Almert segera menjauh begitu dia berhasil melepaskan diri dari Ziva. Ia spontan memegang bibirnya yang dia rasa agak bengkak akibat perbuatan gadia itu, sejemang pikiran kotor tentu saja menghampiri Almert, bagaimana pun, dia pria dewasa yang normal, di suguhi wanita mabuk yang sedang horny, tak ayal membuatnya agak terpancing, tapi almert sadar diri, dia harus ingat bahwa dia punya seorang istri di rumah yang mungkin sudah ketiduran karena menunggunya pulang, begitu pikir Almert, sangat positif sekali.
Almert akan beranjak pergi ketika dia mengambil sebuah gelas dan meminum isinya, tak ada yang aneh awalnya, namun Almert mencoba memuntahkan isinya ketika menyadari bahwa itu adalah martini, tapi percuma, upayanya untuk mengeluarkan minuman itu dari dalam perutnya tak membuahkan hasil.
Buru-buru almert melangkah pergi dari Apartemen Ziva tapi ketika ia sudah sampai di penghujung [intu, sebuah pelukan mengejutkan Almert.
"kemana kau akan pergi?" Ziva terdengar setengah mengigau bergumam.
"aku harus pulang sekarang, istriku menunggu di rumah" Almert berusaha melepaskan diri, tapi setiap kali dia berhasil, Ziva saat itu juga kembali memeluknya bahkan lebih erat dari sebelumnya.
"tidak, jangan pergi..." Ziva merengek membuat Almert bingung, dia sebenarnya ingin memaksa untuk melepas, namun, dia takut akan menciptakan keributan, dan segala hal akan menjadi semakin rumit.
Almert dan Ziva masih terus bergelut, yang satu ingin memeluk dengan erat sementara yang satu lagi ingin melepaskan. Tapi Almert masih cukup waras agar tidak menimbulkan keributan yang bisa memancing orang lain, jadi dia menahan dirinya. Tapi, hal itu tak bertahan lama, tak sampai ketika Ziva mengalihkan tangannya ke bagian bawah tubuhnya dan meremas di sana, pertahanannya runtuh, penglihatannya memburam, dan dia mulai merasakan pusing.

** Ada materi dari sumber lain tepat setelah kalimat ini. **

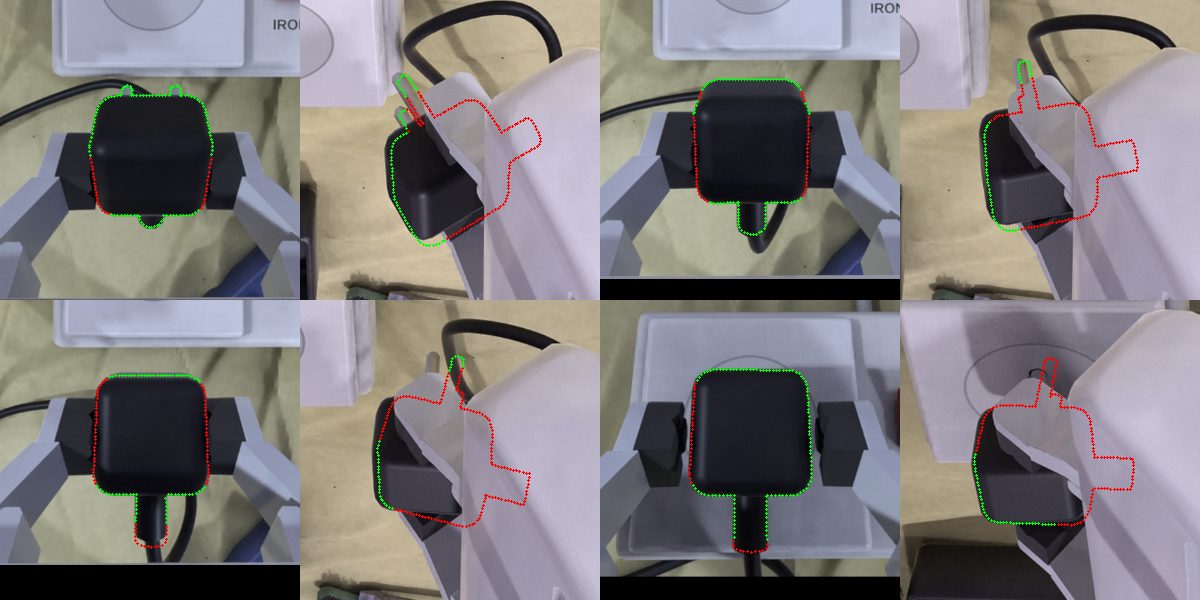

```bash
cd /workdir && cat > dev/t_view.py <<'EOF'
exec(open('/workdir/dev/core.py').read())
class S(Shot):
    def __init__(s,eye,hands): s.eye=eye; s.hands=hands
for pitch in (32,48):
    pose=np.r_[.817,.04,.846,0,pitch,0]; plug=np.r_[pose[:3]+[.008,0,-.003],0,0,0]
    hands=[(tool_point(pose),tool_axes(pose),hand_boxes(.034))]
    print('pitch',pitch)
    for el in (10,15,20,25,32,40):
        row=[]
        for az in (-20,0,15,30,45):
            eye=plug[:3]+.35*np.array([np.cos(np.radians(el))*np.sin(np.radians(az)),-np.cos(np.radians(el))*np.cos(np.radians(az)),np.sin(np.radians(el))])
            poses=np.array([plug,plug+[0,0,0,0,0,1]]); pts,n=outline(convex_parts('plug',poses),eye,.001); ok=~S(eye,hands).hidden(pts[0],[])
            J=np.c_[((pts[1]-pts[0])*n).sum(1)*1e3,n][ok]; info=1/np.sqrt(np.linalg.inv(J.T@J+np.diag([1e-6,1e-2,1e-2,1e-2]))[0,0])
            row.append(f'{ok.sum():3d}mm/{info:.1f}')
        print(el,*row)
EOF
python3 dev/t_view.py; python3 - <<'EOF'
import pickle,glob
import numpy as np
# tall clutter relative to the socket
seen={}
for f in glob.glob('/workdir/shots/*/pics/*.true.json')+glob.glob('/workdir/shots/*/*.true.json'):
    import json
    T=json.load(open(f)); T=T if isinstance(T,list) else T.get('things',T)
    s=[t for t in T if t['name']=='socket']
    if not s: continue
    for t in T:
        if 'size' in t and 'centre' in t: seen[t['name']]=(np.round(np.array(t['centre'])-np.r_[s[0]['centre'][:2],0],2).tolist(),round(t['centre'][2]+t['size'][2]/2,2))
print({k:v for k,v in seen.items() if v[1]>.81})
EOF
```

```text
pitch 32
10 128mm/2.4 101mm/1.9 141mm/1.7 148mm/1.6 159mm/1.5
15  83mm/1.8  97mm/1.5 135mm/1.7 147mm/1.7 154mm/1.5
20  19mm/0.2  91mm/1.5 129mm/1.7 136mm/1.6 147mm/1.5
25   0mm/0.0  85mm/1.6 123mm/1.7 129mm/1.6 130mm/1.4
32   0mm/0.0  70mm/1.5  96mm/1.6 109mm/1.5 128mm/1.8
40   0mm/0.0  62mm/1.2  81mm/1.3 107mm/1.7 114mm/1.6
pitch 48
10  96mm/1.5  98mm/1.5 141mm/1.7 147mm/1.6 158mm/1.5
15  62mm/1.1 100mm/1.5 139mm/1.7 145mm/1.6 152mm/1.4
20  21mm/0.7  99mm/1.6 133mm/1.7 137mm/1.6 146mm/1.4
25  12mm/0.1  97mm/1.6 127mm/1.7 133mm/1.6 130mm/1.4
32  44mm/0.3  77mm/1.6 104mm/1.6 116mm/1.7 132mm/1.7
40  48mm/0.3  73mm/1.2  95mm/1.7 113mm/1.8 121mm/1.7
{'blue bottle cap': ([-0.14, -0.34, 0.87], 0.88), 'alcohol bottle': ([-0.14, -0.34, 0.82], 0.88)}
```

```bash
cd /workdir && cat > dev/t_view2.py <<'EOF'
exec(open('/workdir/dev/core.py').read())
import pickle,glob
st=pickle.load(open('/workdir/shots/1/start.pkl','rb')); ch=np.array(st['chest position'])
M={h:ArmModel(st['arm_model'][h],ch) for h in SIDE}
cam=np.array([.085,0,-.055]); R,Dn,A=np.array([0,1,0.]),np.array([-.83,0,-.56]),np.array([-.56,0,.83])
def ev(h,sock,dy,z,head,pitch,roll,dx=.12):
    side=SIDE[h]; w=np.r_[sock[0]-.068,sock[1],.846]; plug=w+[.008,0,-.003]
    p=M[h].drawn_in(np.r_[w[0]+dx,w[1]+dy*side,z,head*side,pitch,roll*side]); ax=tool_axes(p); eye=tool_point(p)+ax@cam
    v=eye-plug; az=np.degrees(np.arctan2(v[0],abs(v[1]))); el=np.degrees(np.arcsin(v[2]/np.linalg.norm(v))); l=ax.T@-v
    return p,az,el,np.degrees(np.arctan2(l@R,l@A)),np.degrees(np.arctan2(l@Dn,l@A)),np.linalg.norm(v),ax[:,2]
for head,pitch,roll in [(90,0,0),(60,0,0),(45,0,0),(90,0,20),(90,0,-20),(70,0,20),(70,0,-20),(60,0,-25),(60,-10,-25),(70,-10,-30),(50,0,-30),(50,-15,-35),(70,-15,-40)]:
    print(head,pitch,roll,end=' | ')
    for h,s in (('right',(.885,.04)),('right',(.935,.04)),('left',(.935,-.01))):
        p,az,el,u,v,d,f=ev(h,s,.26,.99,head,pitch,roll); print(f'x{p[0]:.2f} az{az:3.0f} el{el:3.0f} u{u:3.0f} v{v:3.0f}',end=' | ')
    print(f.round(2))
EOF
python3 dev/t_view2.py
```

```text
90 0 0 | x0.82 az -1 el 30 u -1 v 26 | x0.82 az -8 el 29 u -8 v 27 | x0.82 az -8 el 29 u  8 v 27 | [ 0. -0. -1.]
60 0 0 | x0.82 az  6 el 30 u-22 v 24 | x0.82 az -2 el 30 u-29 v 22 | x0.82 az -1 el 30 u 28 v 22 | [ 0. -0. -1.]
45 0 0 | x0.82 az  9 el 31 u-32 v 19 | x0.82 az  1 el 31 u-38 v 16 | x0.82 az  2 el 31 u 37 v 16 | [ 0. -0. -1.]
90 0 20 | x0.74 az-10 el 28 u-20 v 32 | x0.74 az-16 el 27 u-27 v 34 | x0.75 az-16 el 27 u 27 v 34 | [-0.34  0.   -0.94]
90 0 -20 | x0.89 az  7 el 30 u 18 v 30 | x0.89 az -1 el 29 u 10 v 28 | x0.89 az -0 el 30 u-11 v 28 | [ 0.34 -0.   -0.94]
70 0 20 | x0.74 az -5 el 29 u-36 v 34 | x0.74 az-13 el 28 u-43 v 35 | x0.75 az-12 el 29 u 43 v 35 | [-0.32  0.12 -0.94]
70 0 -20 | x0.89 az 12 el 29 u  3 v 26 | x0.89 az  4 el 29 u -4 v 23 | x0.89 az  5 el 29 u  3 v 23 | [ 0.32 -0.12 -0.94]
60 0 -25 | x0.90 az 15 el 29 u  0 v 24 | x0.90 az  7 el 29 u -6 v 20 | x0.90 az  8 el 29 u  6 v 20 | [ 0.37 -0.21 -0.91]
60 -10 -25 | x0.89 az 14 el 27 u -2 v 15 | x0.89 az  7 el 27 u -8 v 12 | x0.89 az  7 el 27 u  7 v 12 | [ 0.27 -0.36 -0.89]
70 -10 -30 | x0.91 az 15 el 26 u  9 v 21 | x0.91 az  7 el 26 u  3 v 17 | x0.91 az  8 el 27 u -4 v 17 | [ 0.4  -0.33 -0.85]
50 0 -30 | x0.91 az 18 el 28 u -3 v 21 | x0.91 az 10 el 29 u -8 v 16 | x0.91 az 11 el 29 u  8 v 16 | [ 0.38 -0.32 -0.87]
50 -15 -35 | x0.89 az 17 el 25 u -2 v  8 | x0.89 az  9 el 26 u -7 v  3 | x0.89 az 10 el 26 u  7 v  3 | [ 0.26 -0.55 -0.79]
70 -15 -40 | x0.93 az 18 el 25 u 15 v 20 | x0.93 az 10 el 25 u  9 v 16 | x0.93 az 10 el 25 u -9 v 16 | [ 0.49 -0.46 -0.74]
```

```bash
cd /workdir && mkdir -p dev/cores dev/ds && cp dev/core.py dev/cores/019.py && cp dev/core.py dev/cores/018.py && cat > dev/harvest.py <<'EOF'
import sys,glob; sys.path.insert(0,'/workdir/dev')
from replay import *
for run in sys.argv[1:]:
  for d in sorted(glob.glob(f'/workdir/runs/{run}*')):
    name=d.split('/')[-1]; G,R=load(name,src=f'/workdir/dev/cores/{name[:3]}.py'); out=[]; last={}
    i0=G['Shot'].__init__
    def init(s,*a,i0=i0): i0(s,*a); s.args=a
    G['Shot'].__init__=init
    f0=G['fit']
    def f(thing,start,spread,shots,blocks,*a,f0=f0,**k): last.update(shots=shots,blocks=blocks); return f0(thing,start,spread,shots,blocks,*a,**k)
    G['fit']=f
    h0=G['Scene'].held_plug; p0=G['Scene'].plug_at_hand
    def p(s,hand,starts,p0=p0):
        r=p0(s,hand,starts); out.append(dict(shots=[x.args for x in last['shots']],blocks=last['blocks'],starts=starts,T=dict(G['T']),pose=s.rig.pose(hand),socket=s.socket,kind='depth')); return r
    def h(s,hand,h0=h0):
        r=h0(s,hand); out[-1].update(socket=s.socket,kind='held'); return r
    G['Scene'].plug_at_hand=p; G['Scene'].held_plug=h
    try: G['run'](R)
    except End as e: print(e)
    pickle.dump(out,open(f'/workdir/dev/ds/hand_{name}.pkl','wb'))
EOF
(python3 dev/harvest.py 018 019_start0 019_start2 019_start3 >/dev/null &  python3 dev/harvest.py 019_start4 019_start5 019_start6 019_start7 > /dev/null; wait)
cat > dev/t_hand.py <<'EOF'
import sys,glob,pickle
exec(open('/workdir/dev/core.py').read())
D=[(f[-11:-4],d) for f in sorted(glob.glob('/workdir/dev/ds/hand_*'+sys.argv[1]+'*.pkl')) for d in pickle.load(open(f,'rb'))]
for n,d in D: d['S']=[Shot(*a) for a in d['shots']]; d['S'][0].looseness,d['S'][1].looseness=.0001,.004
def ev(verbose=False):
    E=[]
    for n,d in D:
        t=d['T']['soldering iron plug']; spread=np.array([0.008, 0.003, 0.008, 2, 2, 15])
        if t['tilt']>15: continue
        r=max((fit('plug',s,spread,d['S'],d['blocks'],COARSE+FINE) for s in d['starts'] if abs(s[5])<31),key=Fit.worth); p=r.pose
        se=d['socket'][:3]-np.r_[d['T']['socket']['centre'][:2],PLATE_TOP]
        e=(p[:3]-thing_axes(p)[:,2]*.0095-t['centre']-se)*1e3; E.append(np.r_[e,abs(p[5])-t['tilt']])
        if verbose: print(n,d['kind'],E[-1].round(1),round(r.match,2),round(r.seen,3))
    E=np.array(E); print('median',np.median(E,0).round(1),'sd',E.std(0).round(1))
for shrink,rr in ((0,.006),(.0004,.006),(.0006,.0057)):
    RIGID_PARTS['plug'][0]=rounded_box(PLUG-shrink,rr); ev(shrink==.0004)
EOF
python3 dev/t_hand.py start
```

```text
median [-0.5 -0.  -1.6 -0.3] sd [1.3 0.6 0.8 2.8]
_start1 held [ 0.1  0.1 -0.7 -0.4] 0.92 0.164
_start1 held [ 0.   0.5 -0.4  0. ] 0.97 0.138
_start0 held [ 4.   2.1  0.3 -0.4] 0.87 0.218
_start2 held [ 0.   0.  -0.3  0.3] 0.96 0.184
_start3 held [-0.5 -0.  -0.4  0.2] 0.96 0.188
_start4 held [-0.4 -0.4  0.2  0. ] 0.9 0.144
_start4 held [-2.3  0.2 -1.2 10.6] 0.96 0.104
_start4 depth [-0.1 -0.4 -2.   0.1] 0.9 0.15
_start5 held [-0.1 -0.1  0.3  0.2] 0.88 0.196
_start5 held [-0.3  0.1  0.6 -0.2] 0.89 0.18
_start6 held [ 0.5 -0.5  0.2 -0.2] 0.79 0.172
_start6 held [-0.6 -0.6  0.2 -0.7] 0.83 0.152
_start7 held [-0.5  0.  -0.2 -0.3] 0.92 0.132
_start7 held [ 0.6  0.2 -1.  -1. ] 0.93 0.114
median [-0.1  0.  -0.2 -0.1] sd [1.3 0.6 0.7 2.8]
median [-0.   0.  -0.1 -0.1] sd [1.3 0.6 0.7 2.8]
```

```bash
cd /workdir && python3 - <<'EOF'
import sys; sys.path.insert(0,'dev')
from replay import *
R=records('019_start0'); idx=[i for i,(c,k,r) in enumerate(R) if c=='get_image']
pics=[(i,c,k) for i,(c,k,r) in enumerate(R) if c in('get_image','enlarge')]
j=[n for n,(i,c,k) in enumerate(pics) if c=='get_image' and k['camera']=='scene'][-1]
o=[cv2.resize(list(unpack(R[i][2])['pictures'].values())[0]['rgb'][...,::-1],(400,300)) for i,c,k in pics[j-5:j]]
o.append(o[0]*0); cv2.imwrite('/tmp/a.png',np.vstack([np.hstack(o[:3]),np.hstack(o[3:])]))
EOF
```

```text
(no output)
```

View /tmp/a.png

Almert seperti hilang kendali lalu dia meraih Ziva dan membawa bibir gadis itu untuk ia raup. Almert seperti seseorang yang sangat kehausan dan Ziva adalah air yang melepaskan dahaganya, gadis itu bahkan membalas hisapannya. Ziva memeluk Almert pada akhirnya, tetapi pria itu malah menjatuhkan kedua tangannya pada bokong Ziva membuat sanga wanita mau tidak mau melingkarkan kakinya pada pinggang Almert, mereka berciuman dengan Ziva yang berada di gendongan Almert, dan membawanya ke tempat dimana tadi Ziva terbaring, sofa ruang tengah.
Almert terus memperdalam ciumannya, dan Ziva terus membalas serangan Almert, gadis itu dengan lihainya, seperti sudah sangat profesional dalam melakukan hal tersebut. Ketika tangan Almert mulai menggerayangi seluruh tubuhnya, Ziva malah melepas sendiri tali branya, membuat Almert makin tak tahan dan segera melepas benda itu, menampilkan buah dada Ziva dengan puting yang masih ranum. Almert tak tinggal diam terlalu lama, dia mulai untuk meremas keduanya secara bersamaa, Almert memilin putingnya, dan menyesap disana ketika tangannya yang satu lagi tak henti mempermainkan yang satunya. Ziva memejamkan mata, menikmati sentuhan Almert, ini terasa baru baginya, Almert seperti sangat membutuhkannya namun pria itu tidak terburu-buru yang membuat Ziva sangat melayang di buatnya.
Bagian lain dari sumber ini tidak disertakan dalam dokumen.